Through her fusion of Graham primitivism with Italian Catholic ritualism, Madonna caught the pagan majesty of disco and embodied it in a stunning body of original compositions that conquered the world and have never gone out of airplay -- "Into the Groove," "Open Your Heart," "Vogue" and a host of others. Her primary inspiration wasn't ABBA, the prolific and beloved Swedish pop group whose 1979 hit, "Gimme Gimme Gimme," is reworked -- or should I say pirated -- on "Hung Up," the signature song on her new CD. No, her real ancestor was the Italian magician, Giorgio Moroder, celebrated for the operatic albums he produced for Donna Summer in Germany, which were a direct influence on several of Madonna's fine early producers, like Jellybean Benitez.

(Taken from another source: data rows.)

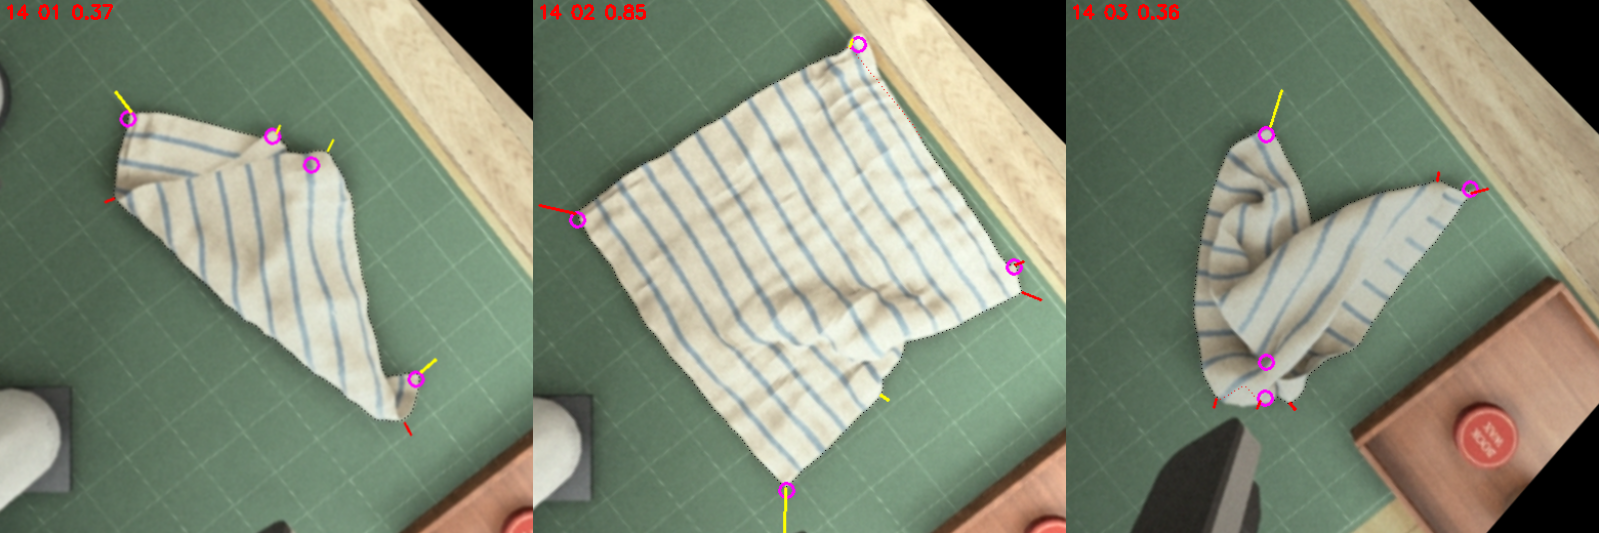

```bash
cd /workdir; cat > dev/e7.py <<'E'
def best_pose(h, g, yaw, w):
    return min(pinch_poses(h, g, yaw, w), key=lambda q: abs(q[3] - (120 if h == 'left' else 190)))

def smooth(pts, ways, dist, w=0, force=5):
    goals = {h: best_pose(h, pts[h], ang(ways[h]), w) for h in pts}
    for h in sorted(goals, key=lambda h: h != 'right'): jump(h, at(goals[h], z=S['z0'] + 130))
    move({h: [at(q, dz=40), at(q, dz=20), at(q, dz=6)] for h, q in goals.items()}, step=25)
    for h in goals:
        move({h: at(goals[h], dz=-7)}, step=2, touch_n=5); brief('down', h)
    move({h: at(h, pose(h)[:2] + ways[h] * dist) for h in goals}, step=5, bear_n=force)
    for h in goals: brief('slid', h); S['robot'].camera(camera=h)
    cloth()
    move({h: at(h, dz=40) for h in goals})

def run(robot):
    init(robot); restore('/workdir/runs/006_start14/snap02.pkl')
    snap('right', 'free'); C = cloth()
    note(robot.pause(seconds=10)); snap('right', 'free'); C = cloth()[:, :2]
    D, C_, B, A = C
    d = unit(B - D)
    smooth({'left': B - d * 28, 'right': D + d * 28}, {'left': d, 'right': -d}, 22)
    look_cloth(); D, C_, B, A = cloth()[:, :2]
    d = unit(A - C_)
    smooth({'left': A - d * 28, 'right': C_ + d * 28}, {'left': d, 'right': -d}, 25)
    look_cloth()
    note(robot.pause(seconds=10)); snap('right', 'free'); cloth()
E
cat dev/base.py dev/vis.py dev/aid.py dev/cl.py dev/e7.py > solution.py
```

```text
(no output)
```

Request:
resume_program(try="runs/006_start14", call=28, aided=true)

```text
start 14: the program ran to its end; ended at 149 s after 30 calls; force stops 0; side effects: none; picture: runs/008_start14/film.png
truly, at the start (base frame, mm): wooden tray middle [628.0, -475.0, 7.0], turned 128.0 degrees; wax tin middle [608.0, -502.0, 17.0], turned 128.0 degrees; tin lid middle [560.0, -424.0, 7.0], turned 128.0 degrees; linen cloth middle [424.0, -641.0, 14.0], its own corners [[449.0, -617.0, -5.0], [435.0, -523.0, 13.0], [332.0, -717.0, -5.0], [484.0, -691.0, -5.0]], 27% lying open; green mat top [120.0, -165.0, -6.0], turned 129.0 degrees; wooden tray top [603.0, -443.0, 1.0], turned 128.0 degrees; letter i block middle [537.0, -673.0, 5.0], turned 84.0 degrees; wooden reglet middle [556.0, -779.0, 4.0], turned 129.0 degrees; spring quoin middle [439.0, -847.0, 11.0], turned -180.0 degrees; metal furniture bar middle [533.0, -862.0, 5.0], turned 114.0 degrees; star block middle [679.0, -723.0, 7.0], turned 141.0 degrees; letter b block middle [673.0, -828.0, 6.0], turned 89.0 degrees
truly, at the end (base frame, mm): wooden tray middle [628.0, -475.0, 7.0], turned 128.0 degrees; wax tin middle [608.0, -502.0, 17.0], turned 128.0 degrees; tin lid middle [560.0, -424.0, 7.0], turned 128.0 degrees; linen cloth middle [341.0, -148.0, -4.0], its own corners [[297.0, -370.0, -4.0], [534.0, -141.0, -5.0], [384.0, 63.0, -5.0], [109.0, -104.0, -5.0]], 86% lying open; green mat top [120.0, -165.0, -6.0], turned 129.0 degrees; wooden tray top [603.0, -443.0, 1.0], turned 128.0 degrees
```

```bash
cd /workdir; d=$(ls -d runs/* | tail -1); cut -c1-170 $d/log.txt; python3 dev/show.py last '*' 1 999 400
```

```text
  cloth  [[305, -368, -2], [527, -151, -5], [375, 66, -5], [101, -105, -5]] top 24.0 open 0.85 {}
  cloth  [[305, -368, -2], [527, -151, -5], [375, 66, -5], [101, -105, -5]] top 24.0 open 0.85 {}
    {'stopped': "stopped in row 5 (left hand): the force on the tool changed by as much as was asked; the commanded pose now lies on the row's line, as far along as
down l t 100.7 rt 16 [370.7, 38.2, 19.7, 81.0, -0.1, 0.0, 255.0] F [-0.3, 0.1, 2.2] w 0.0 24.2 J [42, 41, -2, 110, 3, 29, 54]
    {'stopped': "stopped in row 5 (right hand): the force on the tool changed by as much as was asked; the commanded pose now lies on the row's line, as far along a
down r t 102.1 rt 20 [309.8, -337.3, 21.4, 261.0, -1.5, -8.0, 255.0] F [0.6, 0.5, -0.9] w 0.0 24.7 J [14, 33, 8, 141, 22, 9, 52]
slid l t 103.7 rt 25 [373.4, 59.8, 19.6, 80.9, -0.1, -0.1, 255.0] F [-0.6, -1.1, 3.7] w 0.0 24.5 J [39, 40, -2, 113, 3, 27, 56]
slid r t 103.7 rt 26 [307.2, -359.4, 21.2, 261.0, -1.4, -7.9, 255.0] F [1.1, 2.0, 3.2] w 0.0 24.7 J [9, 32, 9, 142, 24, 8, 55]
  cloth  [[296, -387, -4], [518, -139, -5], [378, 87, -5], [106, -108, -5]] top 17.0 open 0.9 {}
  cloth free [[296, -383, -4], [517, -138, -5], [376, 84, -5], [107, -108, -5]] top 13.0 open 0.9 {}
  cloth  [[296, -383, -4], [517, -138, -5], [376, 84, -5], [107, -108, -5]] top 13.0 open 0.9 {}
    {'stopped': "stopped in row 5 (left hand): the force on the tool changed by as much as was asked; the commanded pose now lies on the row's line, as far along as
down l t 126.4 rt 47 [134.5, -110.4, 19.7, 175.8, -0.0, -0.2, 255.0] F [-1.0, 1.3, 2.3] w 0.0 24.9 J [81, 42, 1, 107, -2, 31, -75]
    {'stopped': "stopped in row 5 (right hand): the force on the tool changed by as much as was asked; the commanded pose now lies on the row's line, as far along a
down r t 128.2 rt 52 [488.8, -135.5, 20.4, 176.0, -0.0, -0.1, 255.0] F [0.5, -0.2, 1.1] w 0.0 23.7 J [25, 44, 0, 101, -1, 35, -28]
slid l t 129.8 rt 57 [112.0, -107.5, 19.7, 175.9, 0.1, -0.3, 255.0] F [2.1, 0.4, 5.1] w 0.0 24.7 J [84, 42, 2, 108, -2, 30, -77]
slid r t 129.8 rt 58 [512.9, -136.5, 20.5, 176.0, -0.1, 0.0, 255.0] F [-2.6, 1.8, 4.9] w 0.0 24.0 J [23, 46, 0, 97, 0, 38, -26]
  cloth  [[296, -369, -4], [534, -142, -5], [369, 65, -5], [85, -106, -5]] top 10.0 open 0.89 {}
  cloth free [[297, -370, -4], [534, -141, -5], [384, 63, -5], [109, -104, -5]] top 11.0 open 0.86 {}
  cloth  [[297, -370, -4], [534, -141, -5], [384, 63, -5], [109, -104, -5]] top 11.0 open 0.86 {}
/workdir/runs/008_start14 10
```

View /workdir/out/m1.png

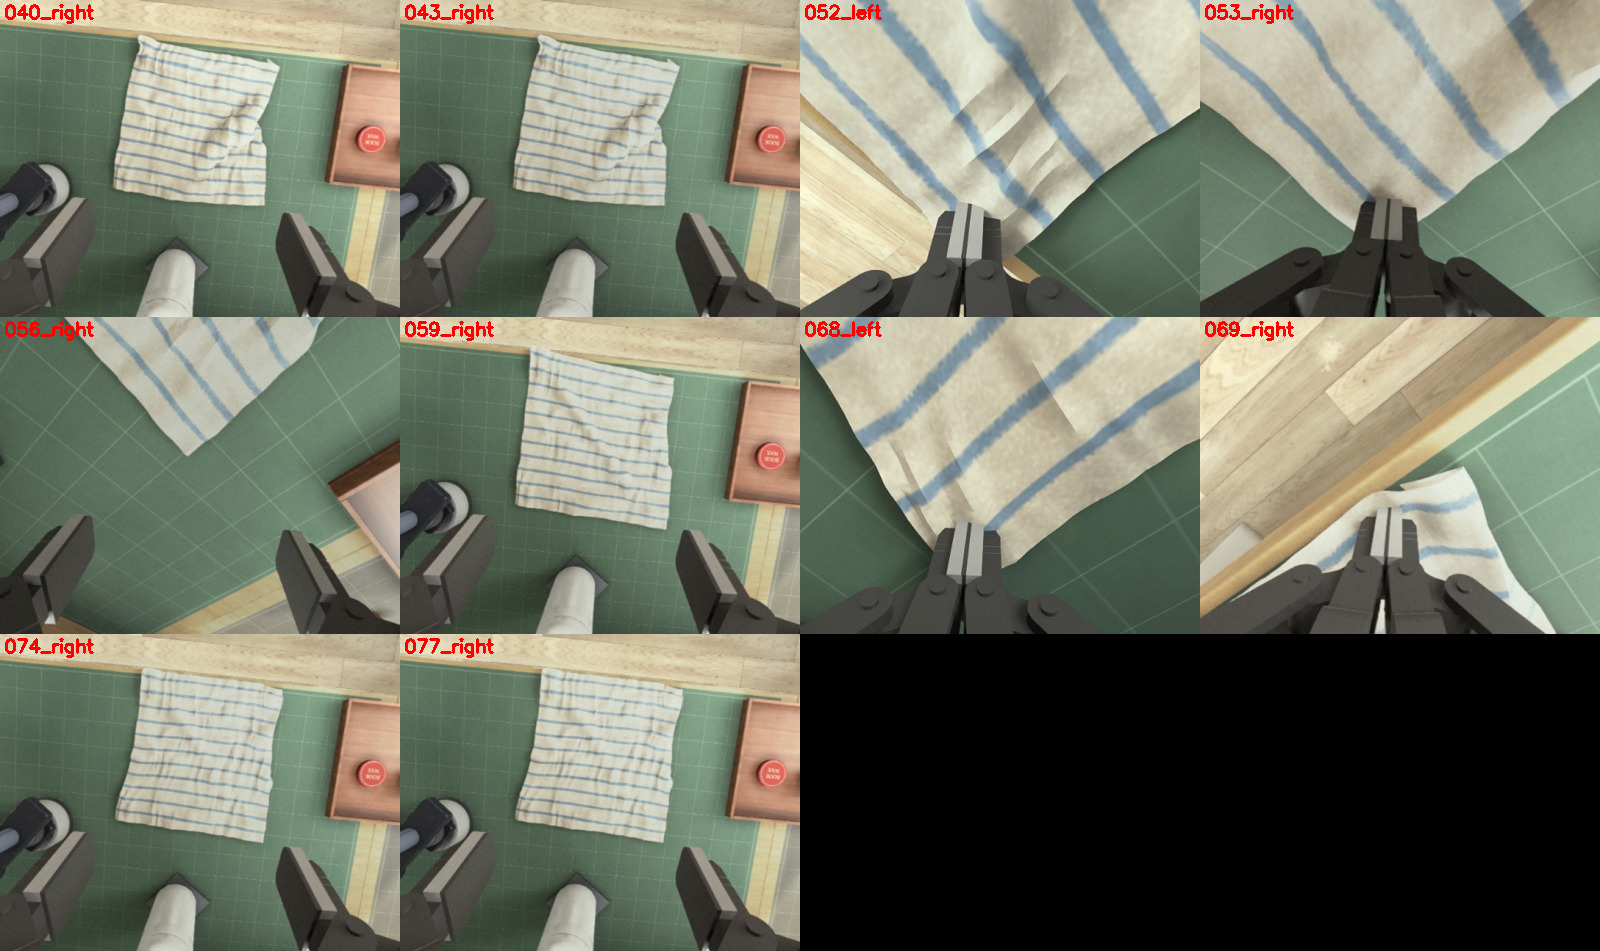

Moroder does make an appearance on "Confessions on a Dance Floor" in the beat from Donna Summer's "I Feel Love" borrowed for "Future Lovers" (a track produced by Mirwais Ahmadzai), but it feels listless and undigested. Madonna's current main producer, Stuart Price, appears to have little feeling for or understanding of Moroder, who in my view remains the benchmark by which all old and new disco music must be measured. Last summer, Madonna described her forthcoming CD as "future disco" -- which raised the hopes of all die-hard disco fans that "Confessions on a Dance Floor" would be a masterpiece, a return to roots but also a visionary breakthrough.
That's not what we got -- though you'd never know it from the gushing reviews, which applauded the CD for achieving Madonna's purported aim of making people dance. My blood boiled at this insulting reduction of dance music to gymnastics -- mere recreational aerobics. I for one do not dance to dance music; disco for me is a lofty metaphysical mode that induces contemplation. (Of course, this may partly descend from my Agnes Gooch marginalization in the old bar scene, where I was -- as Nora Ephron would say -- a wallflower at the orgy.) Giorgio Moroder's albums, which I listened to obsessively on headphones, were an enormous inspiration to me throughout the writing of "Sexual Personae" in the 1970s and '80s. Disco at its best is a neurological event, a shamanistic vehicle of space-time travel.
Because they rarely get the high-profile mainstream reviews automatically snagged by the product of Madonna Inc., dance albums are sorely in need of a more sophisticated critical vocabulary, comparable to what has been lavished on hard rock for 30 years. Reviewers of "Confessions" who were casting around for something to say often resorted to simply listing the samples or cataloging the alleged technical wizardry. There was rarely any discerning reference to the massive history of disco, which this album is explicitly invoking.
When my partner, Alison Maddex (a true blue Madonna fan), bought the CD a few days after its release on Nov. 15, I was shocked at how the reviews had failed to note its tinny shrillness, sonic clichis, and intermittently clumsy or muddy layering -- a startling lapse in Madonna's usually impeccable quality control. Even worse, the stitching together of one track into the next -- a basic disco convention that some reviews carelessly allowed readers to think was Madonna's innovation -- is in every case but one embarrassingly weak, wavering and amateurish. For decades, hundreds of ace DJs all over the world, in clubs or on street corners, have been doing masterly hypnotic variations of disco's seamless segue.